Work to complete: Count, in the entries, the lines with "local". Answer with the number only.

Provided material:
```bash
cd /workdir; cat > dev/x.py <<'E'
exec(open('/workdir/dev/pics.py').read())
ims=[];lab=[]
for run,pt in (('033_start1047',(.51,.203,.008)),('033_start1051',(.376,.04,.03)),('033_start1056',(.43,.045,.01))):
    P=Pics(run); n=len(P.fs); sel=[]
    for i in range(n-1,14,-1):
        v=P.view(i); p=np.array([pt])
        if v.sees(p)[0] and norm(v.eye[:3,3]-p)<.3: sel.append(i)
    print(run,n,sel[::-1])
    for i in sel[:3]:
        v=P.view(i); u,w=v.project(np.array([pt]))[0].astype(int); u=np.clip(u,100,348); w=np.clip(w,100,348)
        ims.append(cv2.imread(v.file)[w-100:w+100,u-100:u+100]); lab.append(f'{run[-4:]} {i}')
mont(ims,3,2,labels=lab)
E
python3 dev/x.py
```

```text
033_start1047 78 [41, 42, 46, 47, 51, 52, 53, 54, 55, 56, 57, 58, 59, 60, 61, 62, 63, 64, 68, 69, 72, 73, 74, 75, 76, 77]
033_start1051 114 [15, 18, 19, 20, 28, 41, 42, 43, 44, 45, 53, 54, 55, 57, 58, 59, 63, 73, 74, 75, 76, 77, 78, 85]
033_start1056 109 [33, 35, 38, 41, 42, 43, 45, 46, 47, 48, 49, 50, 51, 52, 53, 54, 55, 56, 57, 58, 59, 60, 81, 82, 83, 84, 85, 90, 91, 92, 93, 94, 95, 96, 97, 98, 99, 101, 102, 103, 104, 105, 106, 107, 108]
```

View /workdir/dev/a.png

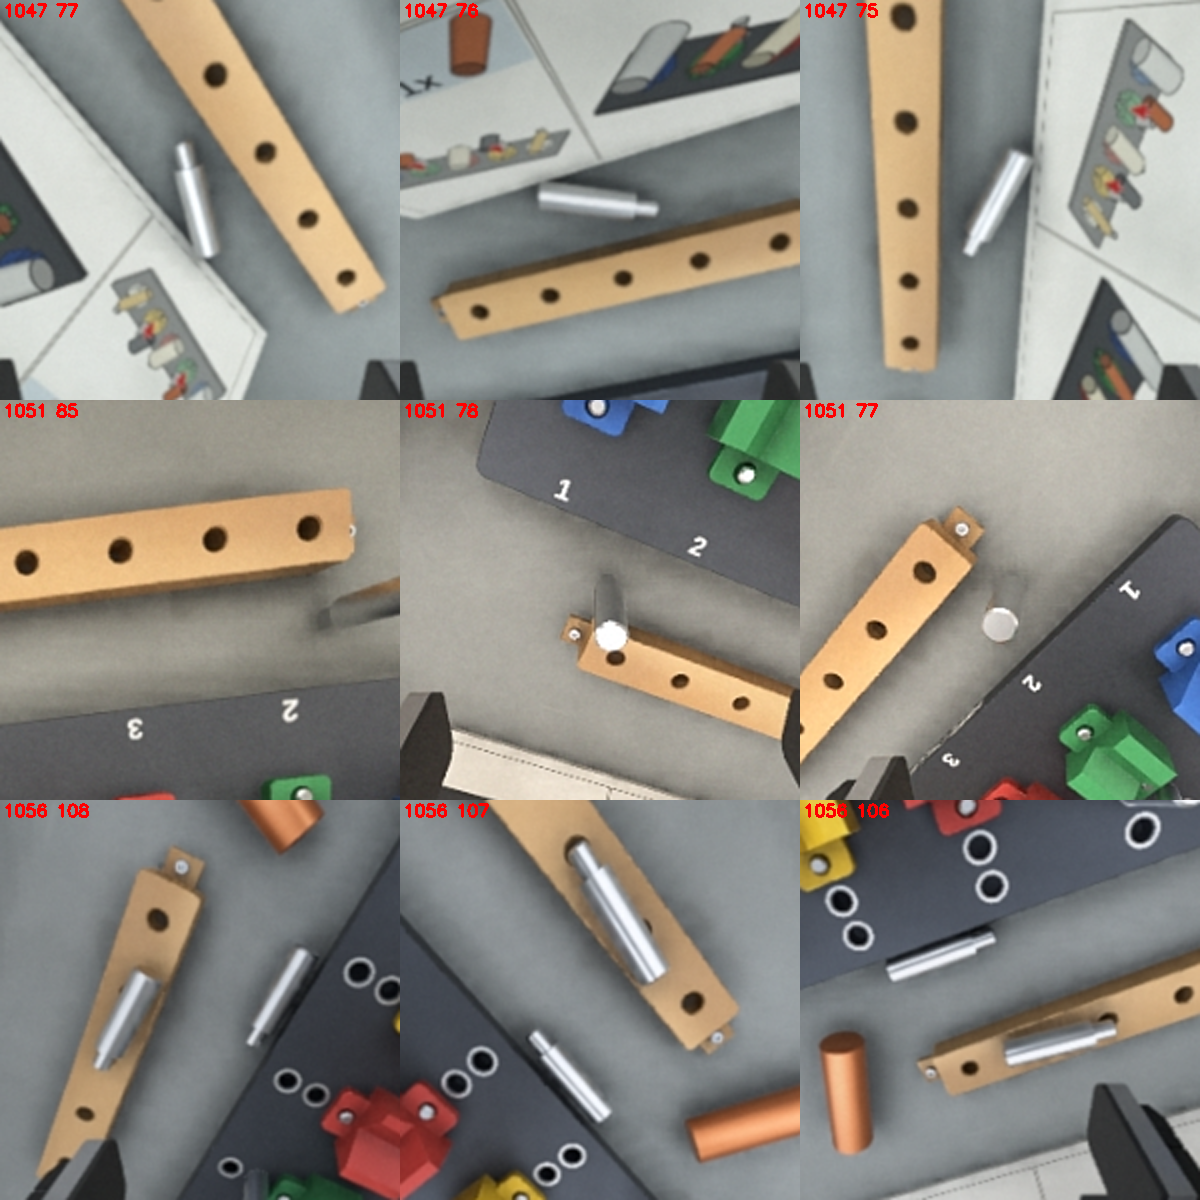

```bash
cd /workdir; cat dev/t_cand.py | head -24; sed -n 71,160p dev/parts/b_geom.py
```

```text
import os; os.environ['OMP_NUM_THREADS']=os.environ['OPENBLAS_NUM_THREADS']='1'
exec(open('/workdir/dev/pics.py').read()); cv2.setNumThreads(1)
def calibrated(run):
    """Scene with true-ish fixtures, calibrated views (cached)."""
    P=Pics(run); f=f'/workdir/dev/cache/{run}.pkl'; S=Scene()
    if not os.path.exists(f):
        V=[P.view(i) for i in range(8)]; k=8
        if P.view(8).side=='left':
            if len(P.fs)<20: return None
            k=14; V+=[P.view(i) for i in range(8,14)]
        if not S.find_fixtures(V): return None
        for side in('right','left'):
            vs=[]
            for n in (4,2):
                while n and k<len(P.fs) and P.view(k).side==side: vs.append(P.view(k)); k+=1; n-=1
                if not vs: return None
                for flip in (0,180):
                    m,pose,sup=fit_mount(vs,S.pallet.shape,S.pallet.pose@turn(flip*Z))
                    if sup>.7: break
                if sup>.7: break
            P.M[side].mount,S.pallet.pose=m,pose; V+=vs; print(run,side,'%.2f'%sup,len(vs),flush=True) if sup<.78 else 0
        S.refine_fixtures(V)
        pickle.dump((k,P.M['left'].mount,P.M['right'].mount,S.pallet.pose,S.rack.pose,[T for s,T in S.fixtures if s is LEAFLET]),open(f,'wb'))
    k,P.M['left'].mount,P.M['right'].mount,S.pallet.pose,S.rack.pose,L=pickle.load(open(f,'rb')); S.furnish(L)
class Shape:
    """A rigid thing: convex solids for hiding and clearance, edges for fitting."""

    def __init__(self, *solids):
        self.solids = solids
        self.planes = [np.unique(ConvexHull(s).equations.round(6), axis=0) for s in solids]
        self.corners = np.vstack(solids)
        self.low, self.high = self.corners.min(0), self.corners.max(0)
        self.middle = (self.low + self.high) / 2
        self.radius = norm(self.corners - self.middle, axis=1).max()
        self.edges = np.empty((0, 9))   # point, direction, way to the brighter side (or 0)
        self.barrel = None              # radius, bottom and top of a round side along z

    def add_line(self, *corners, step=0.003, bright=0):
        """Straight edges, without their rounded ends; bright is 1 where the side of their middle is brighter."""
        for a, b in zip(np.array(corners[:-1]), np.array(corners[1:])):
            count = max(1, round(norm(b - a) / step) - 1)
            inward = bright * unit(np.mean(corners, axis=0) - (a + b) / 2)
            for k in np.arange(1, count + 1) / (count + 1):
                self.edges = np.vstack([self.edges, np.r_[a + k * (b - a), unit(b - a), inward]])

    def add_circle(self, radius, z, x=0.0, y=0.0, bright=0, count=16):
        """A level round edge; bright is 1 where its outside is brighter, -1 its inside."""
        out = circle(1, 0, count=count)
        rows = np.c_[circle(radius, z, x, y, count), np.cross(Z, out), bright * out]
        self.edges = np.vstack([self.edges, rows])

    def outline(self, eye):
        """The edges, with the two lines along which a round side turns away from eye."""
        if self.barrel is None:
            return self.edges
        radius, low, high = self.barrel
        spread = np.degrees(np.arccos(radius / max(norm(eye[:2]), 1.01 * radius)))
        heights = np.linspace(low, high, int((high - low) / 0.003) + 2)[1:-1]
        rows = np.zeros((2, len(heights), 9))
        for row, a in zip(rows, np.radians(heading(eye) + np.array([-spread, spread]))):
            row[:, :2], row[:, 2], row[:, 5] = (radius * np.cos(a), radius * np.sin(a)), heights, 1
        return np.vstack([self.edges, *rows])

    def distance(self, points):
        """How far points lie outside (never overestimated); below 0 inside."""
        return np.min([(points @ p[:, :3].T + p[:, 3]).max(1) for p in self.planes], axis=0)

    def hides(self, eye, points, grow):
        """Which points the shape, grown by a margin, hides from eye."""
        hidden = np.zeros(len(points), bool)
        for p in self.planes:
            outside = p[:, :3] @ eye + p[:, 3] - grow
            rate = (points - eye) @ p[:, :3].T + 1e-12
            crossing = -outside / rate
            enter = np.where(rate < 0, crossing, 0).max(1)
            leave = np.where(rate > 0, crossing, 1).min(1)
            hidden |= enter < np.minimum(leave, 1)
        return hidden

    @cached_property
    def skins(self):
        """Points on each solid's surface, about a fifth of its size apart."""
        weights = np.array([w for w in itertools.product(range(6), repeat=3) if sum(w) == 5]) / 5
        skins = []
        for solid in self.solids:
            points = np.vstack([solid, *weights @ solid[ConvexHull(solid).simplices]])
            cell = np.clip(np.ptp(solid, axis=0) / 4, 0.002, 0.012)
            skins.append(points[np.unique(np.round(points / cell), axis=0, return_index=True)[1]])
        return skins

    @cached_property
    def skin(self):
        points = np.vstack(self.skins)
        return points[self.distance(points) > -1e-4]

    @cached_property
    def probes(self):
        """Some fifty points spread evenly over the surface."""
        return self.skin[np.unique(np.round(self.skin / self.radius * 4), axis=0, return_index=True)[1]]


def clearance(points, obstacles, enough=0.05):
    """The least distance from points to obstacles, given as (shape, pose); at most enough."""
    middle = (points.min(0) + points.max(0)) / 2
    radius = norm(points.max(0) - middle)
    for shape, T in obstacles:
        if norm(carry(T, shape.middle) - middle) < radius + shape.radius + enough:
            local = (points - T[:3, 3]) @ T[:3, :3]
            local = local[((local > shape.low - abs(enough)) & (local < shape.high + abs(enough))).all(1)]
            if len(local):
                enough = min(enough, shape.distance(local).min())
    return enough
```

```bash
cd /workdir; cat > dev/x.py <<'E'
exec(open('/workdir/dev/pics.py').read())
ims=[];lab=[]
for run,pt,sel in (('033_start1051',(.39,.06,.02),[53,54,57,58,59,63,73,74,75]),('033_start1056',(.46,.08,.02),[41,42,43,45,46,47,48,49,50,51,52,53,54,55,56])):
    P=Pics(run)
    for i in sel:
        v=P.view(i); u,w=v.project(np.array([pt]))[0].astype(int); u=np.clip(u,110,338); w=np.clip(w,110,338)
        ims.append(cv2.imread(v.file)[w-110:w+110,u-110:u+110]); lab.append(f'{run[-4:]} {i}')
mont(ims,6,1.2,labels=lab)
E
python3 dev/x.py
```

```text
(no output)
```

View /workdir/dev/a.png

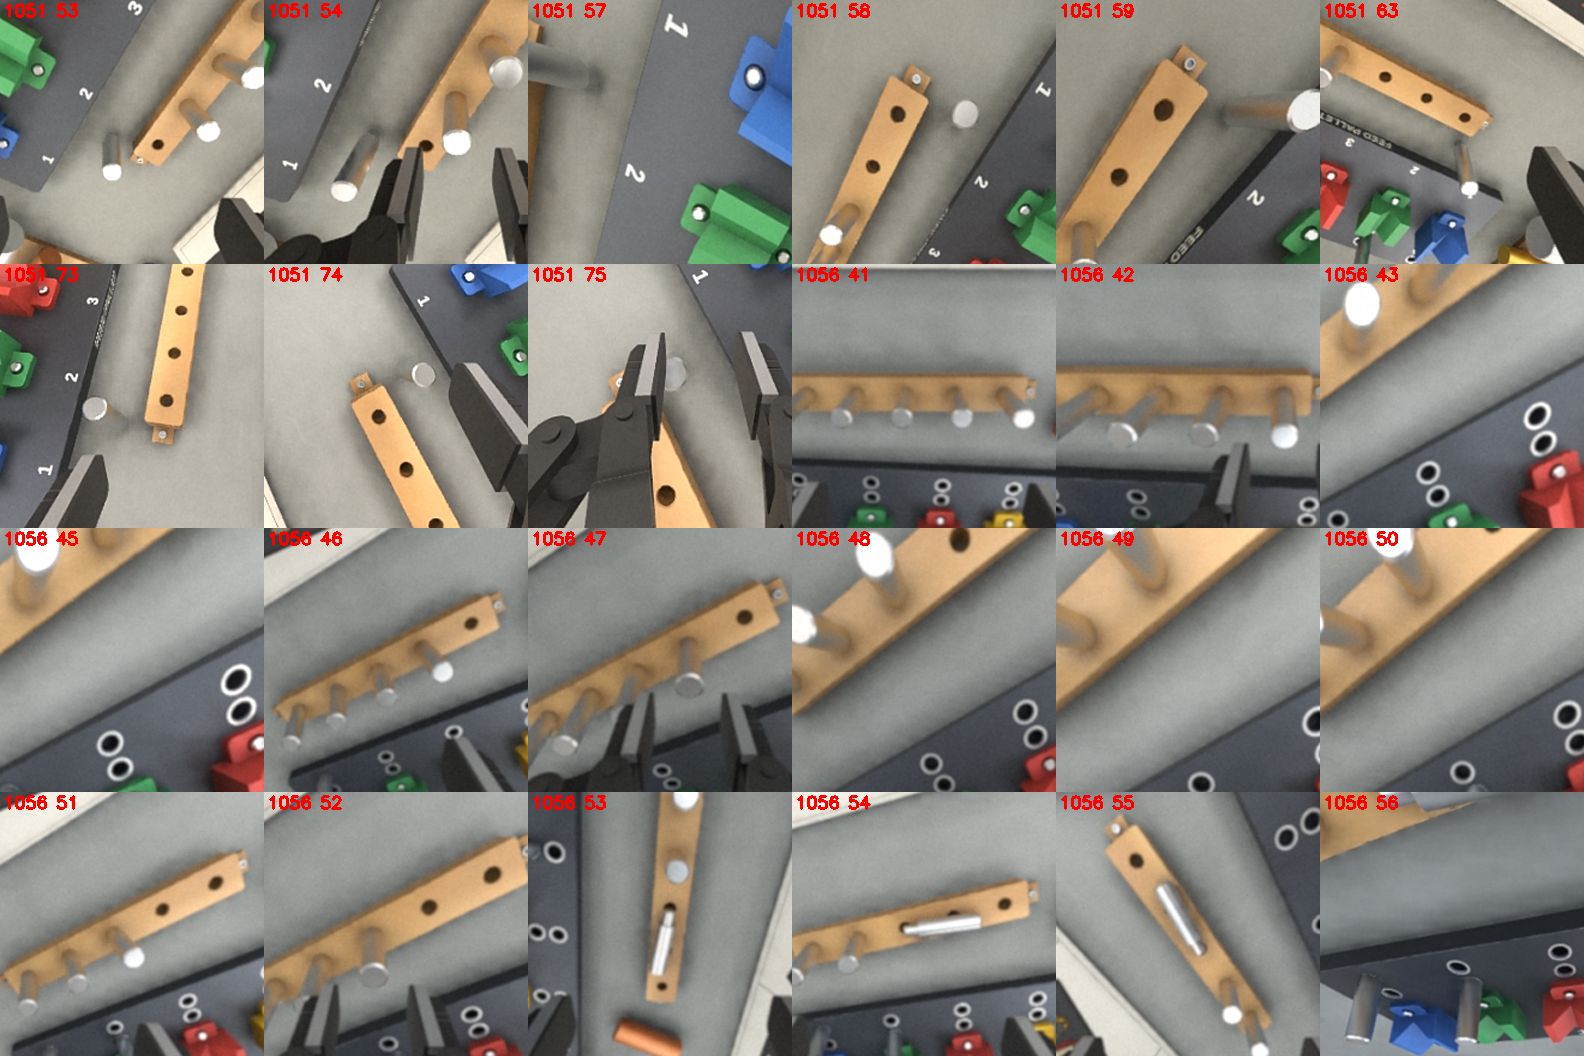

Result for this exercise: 4